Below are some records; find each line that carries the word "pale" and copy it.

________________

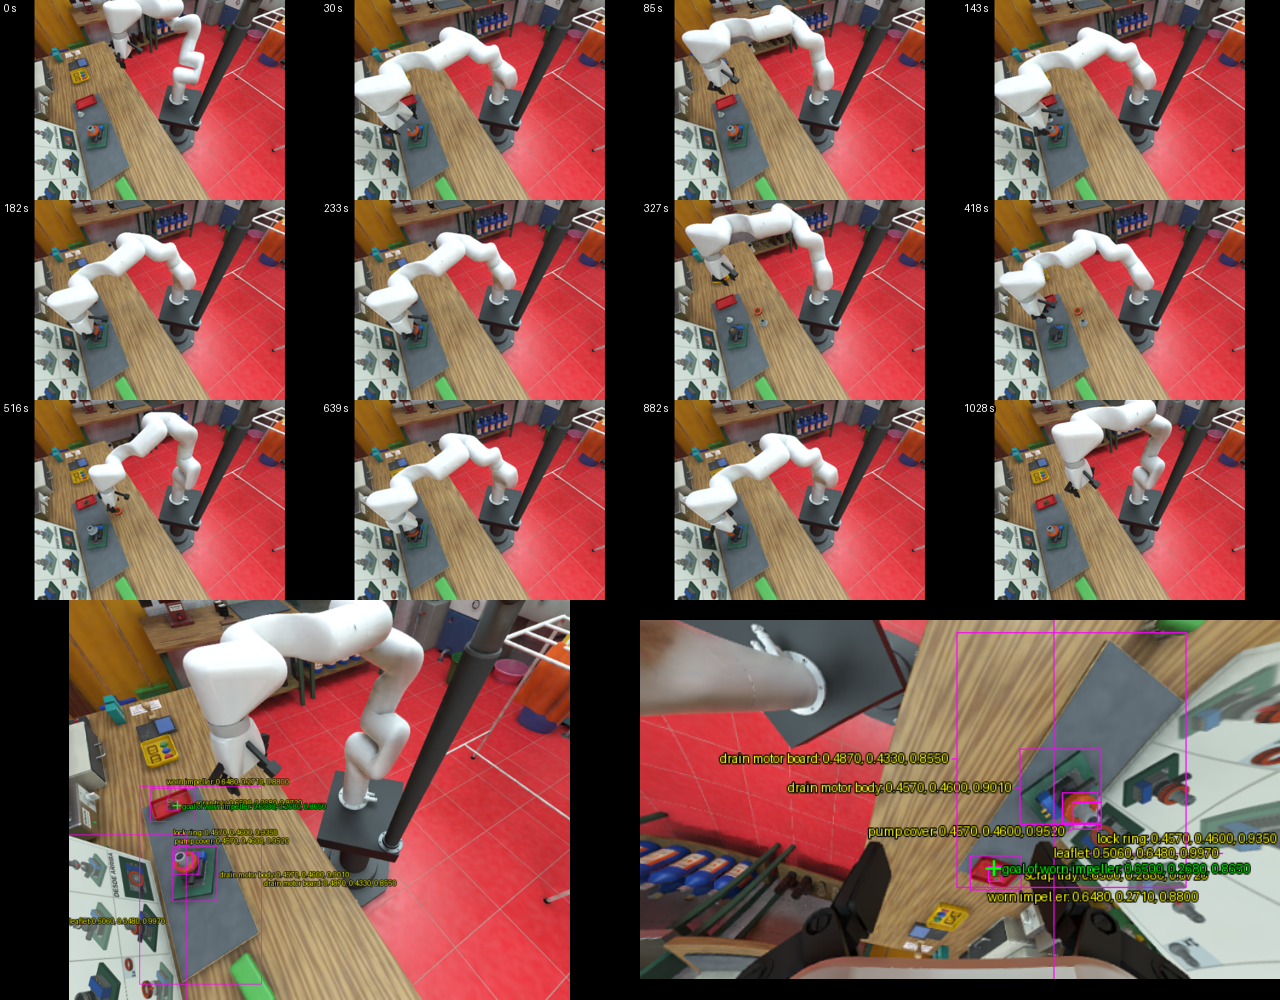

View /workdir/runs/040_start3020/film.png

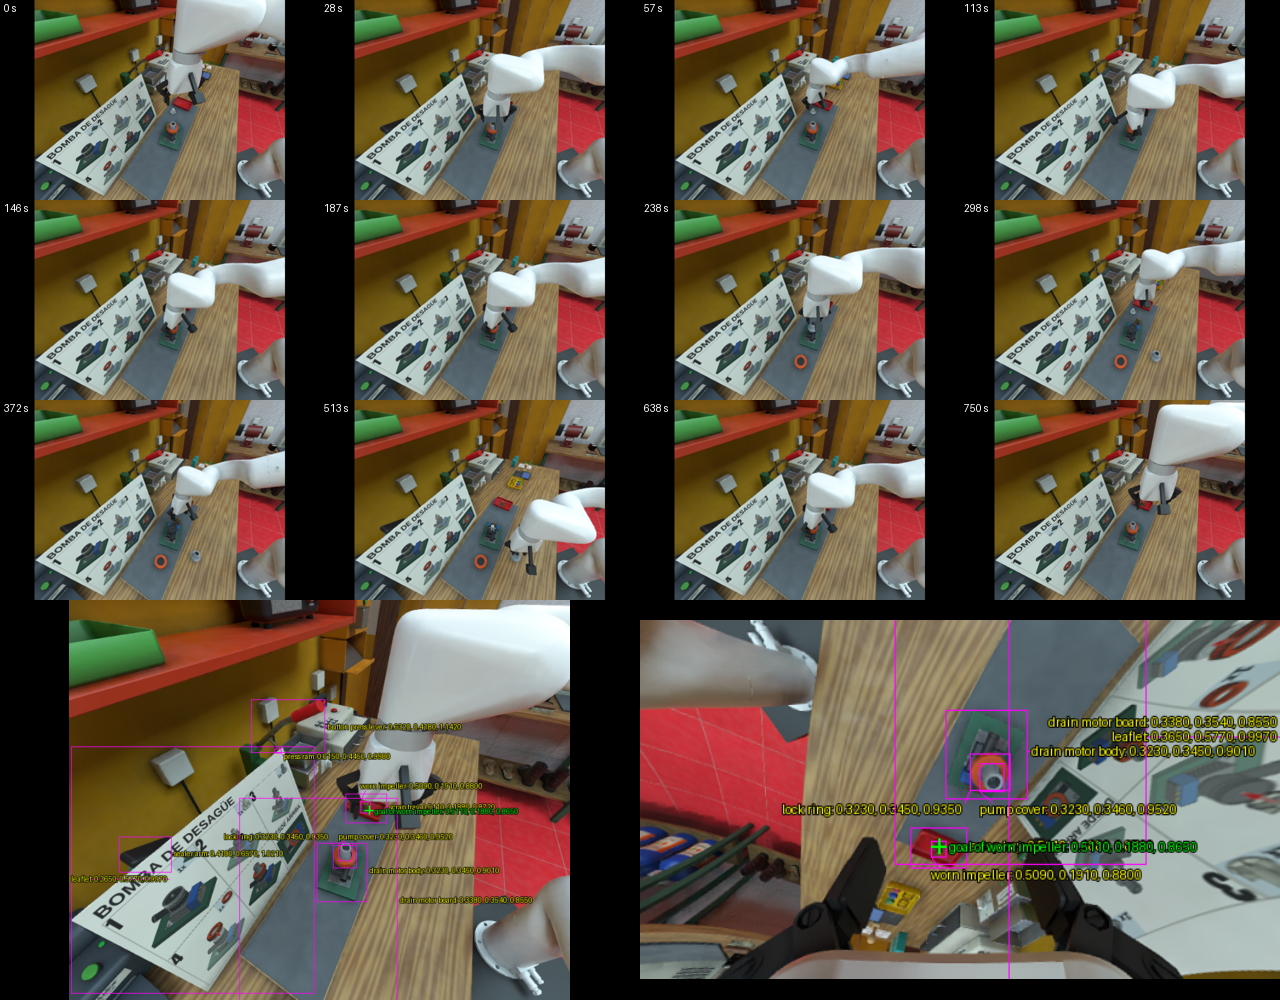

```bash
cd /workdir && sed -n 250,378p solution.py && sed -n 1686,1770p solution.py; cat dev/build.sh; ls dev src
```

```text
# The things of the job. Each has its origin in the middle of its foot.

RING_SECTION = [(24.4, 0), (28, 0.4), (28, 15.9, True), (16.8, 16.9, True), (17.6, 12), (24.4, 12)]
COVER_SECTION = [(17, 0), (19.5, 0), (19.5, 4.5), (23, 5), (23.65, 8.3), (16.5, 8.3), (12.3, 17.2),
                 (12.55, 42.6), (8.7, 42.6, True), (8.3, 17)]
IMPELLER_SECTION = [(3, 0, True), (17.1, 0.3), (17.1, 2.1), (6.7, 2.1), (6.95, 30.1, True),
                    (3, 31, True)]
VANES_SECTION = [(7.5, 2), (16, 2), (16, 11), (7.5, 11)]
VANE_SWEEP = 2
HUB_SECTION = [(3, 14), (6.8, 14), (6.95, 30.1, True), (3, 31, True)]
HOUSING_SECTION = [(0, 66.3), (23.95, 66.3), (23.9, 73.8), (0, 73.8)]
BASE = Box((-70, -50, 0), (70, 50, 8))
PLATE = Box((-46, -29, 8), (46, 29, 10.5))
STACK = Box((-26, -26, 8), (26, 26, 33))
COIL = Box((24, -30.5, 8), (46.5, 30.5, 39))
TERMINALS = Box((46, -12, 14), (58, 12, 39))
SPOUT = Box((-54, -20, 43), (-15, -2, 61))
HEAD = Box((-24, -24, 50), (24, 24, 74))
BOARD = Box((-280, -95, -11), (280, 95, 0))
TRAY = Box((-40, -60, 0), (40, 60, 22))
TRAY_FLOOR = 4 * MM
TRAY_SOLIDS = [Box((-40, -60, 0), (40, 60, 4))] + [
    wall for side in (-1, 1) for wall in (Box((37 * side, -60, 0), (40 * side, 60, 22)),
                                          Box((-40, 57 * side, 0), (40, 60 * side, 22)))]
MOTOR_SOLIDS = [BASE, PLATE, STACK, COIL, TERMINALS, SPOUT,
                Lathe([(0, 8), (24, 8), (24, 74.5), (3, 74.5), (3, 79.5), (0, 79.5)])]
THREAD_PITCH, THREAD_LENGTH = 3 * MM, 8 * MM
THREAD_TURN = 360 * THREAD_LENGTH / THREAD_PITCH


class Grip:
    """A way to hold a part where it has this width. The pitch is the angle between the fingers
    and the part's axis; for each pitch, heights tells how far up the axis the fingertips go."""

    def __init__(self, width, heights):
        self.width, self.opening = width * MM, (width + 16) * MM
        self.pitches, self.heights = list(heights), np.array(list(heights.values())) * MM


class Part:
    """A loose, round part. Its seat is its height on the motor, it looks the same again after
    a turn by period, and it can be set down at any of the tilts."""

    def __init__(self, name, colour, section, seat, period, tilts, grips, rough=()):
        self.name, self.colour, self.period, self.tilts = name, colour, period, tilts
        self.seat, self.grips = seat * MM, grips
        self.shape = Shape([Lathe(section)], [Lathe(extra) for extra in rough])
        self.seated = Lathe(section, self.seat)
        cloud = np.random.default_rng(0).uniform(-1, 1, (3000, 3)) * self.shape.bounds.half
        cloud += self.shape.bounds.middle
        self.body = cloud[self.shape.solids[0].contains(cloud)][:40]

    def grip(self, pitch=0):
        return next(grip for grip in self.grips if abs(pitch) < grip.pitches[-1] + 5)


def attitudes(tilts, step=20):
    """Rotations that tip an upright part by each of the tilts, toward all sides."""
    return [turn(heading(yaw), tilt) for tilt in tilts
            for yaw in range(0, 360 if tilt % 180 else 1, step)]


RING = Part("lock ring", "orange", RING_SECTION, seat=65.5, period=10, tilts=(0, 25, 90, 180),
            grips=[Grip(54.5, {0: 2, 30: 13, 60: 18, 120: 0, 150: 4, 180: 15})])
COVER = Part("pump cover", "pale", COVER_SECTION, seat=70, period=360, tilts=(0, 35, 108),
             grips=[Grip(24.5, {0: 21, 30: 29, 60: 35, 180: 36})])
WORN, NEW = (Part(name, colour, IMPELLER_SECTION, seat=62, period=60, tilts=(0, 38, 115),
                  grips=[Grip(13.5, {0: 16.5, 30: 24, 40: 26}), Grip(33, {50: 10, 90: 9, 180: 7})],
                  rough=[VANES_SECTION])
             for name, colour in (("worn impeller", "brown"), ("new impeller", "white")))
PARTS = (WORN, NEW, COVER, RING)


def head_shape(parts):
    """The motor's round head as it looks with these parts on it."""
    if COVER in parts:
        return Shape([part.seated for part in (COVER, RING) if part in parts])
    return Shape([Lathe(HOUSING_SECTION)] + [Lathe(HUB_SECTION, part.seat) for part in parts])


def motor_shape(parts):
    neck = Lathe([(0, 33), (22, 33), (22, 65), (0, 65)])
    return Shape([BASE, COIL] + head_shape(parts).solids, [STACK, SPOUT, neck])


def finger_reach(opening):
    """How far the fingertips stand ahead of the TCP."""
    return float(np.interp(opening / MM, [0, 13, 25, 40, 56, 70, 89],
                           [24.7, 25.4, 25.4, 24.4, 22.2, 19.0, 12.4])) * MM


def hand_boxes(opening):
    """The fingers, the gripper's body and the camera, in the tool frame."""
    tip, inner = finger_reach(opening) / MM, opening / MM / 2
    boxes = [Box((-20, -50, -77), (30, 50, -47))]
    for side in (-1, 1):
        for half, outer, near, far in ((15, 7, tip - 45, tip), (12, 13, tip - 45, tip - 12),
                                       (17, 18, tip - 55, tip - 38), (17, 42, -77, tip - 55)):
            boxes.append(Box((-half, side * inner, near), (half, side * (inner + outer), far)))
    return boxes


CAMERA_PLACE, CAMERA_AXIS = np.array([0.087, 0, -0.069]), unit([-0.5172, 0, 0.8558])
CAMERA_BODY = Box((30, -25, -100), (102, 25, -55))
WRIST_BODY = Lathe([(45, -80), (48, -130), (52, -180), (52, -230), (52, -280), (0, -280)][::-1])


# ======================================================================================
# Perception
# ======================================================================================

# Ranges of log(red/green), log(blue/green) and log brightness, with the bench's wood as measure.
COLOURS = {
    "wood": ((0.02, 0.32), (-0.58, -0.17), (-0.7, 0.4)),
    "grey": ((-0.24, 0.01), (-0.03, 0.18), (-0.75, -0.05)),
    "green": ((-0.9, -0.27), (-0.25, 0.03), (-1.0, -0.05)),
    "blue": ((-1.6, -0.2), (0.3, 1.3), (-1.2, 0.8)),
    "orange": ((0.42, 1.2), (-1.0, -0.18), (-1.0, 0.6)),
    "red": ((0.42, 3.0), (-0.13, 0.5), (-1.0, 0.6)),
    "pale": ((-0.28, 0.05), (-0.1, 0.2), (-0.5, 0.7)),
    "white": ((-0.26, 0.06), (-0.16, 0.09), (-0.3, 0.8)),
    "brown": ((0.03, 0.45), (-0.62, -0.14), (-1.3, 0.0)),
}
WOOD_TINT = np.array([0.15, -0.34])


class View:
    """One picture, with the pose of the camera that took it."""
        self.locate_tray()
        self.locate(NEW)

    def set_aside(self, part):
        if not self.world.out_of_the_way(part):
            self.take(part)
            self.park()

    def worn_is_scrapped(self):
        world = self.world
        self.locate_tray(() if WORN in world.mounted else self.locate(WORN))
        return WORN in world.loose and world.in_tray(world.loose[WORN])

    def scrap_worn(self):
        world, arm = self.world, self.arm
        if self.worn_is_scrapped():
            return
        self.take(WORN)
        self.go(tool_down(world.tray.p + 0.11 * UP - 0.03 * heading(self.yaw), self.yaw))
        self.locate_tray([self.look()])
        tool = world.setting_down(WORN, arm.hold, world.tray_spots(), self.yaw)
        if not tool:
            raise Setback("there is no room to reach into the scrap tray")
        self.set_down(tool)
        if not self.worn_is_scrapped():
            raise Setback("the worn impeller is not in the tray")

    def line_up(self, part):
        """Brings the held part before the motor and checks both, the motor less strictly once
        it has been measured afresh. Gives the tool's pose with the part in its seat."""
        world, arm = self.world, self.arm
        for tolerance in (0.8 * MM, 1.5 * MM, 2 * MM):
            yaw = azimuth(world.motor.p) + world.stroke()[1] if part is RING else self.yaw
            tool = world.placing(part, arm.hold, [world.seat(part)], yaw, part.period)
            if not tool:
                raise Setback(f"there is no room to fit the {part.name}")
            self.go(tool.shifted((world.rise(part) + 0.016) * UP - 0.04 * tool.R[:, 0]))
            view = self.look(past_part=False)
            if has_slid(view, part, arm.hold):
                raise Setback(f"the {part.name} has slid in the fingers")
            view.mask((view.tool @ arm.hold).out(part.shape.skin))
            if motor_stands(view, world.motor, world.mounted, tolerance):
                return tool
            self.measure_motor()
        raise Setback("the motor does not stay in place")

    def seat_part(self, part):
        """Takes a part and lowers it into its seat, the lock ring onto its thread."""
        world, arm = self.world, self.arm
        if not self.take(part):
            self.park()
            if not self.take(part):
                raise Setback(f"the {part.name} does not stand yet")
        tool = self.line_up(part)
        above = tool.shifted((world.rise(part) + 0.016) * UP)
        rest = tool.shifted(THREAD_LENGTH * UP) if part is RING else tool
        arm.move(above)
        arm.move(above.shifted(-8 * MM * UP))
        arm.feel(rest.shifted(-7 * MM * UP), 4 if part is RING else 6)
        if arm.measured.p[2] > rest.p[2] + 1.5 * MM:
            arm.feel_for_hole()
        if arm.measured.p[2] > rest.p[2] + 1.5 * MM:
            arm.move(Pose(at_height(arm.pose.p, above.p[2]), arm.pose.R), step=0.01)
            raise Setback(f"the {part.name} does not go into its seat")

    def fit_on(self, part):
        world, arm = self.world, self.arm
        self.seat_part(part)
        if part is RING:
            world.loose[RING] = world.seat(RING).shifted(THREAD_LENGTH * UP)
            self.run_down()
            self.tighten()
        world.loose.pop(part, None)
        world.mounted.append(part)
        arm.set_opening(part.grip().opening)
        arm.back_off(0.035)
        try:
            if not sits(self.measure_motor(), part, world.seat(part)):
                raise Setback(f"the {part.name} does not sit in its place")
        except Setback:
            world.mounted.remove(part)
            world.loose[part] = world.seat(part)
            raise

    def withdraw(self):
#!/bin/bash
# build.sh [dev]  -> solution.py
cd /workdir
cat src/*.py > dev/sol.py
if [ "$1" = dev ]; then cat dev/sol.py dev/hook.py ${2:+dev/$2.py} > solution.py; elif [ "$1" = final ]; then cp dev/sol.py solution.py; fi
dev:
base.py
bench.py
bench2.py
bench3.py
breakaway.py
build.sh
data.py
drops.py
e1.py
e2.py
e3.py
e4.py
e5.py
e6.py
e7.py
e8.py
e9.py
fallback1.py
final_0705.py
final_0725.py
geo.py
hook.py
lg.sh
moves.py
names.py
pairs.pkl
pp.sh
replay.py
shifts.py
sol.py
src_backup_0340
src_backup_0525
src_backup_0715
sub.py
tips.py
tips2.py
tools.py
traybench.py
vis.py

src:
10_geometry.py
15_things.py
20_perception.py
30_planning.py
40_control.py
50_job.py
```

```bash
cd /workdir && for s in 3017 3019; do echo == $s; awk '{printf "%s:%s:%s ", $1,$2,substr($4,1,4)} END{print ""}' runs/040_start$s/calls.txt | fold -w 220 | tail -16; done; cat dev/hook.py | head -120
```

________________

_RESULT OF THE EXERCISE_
COVER = Part("pump cover", "pale", COVER_SECTION, seat=70, period=360, tilts=(0, 35, 108),
    "pale": ((-0.28, 0.05), (-0.1, 0.2), (-0.5, 0.7)),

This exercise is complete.